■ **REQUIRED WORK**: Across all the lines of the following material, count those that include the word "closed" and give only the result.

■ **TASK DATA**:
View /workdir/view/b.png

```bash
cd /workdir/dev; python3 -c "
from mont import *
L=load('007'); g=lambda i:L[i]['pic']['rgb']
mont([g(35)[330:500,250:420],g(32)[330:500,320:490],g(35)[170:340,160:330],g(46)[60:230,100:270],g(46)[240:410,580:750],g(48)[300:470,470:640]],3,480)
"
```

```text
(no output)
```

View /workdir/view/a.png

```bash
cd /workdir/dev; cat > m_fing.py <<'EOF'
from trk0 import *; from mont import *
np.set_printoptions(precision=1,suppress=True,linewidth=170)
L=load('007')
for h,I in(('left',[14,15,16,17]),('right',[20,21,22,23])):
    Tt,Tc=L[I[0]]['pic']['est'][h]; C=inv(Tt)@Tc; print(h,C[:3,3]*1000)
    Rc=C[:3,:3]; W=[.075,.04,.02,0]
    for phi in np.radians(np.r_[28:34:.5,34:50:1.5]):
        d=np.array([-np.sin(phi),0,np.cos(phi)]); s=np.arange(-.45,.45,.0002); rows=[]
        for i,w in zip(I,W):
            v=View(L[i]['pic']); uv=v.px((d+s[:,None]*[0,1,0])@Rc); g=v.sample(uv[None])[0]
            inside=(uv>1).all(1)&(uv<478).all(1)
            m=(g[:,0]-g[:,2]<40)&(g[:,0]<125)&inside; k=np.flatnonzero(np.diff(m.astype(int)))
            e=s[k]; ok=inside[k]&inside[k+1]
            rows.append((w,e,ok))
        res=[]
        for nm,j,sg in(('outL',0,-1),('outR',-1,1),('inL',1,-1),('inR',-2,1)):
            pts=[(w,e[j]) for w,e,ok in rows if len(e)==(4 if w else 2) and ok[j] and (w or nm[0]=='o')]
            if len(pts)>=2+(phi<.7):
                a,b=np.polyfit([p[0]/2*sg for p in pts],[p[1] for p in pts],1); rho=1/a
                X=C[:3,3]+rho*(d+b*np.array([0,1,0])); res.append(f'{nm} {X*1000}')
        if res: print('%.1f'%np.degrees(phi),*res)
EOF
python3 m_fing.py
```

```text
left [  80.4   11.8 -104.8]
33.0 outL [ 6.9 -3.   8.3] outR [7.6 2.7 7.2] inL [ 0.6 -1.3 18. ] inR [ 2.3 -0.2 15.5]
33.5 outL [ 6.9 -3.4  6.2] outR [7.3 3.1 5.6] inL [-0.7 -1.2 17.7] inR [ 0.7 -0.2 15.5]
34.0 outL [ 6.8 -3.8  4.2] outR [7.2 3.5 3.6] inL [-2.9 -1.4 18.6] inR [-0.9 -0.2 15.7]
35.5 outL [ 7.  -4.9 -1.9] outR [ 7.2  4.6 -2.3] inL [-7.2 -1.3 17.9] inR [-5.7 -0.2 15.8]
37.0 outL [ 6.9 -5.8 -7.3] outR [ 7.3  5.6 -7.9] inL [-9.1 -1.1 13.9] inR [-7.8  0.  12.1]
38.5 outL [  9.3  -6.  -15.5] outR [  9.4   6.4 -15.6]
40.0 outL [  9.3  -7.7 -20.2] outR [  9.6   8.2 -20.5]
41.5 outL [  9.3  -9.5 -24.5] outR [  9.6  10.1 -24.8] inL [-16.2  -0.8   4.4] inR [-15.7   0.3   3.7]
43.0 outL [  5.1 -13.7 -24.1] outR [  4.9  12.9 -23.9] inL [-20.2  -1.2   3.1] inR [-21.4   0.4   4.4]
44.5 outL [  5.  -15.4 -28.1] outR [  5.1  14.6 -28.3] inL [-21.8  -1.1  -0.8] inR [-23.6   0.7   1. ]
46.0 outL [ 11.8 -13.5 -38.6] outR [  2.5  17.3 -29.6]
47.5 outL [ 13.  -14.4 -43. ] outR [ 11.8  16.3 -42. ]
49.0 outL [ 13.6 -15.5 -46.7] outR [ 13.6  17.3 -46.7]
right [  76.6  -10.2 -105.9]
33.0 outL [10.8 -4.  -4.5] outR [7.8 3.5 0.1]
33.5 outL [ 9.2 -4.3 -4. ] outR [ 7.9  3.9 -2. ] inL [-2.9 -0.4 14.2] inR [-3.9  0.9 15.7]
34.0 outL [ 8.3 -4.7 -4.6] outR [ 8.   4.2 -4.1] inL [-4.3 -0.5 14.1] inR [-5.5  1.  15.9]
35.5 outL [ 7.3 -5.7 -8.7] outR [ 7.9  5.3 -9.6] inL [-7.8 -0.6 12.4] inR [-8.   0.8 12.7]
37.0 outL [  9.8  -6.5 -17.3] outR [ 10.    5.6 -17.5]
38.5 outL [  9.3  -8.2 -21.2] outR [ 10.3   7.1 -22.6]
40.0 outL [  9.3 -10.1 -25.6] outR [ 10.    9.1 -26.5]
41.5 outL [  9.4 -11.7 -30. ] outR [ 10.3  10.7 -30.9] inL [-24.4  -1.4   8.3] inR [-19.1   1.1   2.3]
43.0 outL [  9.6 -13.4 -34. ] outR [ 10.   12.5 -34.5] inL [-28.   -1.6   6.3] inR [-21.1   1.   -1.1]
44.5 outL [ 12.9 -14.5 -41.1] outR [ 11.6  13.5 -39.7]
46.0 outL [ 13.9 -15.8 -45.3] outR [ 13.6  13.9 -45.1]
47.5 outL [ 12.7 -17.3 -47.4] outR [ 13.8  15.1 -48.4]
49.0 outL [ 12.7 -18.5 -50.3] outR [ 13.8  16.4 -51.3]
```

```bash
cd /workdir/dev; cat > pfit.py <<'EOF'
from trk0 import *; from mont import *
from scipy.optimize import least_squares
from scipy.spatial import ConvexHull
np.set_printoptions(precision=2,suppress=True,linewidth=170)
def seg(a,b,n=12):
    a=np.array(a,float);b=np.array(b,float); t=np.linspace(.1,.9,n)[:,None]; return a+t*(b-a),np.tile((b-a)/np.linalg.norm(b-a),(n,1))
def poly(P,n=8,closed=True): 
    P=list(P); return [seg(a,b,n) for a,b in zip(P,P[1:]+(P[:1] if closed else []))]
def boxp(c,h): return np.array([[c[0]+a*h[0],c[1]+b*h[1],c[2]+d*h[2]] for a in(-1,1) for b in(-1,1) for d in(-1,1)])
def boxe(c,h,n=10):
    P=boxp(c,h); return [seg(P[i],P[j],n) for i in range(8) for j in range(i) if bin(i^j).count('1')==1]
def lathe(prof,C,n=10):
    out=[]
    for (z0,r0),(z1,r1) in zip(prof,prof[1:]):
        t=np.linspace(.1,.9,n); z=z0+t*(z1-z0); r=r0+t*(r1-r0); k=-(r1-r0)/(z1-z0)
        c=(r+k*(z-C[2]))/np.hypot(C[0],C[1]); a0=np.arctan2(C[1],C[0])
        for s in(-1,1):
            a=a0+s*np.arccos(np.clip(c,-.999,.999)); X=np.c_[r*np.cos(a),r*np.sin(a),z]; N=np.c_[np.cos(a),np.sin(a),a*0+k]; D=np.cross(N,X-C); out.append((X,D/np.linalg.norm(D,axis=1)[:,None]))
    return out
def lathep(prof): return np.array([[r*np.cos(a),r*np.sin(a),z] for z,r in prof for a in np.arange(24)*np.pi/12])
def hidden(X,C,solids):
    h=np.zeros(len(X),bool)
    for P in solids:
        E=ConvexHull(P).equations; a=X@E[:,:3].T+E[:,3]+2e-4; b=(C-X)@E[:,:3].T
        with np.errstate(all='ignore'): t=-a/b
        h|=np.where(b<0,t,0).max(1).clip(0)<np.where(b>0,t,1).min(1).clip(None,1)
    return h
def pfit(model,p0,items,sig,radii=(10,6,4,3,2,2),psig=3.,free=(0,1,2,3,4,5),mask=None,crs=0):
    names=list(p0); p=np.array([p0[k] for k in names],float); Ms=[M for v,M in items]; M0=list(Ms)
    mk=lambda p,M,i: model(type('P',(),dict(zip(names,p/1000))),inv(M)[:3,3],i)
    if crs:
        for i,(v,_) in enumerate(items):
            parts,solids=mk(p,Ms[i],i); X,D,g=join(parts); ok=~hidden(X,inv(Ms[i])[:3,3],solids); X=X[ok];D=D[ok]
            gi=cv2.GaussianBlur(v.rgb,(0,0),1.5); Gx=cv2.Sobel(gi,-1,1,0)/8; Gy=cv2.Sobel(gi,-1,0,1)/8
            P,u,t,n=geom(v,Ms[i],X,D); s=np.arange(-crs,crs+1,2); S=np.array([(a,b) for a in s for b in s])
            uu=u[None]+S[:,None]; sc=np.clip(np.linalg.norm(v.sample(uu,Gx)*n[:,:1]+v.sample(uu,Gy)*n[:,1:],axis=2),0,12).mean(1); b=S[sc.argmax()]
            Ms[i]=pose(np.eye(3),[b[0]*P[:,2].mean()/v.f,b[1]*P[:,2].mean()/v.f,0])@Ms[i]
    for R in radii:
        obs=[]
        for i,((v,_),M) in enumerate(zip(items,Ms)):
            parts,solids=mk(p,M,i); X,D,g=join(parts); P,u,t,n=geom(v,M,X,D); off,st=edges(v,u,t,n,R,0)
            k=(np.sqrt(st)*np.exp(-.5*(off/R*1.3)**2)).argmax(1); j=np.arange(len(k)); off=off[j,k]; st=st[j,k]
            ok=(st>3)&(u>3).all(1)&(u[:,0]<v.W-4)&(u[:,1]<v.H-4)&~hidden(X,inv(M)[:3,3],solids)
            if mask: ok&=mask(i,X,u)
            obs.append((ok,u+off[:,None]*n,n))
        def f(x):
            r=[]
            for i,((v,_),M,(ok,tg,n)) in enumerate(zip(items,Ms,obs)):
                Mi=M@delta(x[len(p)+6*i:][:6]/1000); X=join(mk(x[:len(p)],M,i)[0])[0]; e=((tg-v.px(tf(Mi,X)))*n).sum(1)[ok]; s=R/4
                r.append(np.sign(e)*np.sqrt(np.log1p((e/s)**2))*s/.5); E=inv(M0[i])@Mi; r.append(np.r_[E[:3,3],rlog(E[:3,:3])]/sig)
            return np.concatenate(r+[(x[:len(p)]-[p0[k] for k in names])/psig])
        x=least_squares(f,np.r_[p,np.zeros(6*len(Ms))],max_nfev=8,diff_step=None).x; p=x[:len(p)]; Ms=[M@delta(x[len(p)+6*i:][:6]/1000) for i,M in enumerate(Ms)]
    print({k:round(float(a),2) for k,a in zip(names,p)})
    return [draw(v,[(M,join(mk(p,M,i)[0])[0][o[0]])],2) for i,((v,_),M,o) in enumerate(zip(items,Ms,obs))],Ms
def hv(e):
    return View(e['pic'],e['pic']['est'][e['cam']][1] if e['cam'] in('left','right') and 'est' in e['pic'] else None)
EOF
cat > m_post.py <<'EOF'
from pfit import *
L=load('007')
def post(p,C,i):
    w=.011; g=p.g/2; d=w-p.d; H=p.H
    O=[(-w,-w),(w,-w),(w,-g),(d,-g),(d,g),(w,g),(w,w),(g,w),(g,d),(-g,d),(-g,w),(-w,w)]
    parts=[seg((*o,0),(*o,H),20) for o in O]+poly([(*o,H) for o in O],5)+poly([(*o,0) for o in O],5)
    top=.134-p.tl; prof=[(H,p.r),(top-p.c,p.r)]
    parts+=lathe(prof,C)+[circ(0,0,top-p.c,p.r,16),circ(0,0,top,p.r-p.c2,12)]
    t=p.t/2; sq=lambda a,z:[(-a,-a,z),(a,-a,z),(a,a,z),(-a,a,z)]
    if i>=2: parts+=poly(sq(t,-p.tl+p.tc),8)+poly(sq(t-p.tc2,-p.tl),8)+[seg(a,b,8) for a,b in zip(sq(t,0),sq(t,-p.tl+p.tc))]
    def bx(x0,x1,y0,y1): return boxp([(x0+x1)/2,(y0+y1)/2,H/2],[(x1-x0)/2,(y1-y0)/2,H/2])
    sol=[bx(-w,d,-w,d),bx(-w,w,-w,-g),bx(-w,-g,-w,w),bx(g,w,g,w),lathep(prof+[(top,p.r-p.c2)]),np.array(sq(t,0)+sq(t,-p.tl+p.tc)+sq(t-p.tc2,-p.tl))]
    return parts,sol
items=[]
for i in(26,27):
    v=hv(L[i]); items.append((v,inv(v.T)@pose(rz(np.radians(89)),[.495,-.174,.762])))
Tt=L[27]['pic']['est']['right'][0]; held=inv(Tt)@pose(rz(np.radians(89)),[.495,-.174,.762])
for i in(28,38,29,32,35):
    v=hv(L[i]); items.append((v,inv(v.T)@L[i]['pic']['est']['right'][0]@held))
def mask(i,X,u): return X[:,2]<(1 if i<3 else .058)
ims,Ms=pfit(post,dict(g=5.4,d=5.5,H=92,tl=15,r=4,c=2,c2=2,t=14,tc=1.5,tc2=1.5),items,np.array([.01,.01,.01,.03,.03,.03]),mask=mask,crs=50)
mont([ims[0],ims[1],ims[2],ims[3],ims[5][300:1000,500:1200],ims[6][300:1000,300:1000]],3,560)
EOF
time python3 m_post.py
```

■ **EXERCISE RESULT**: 2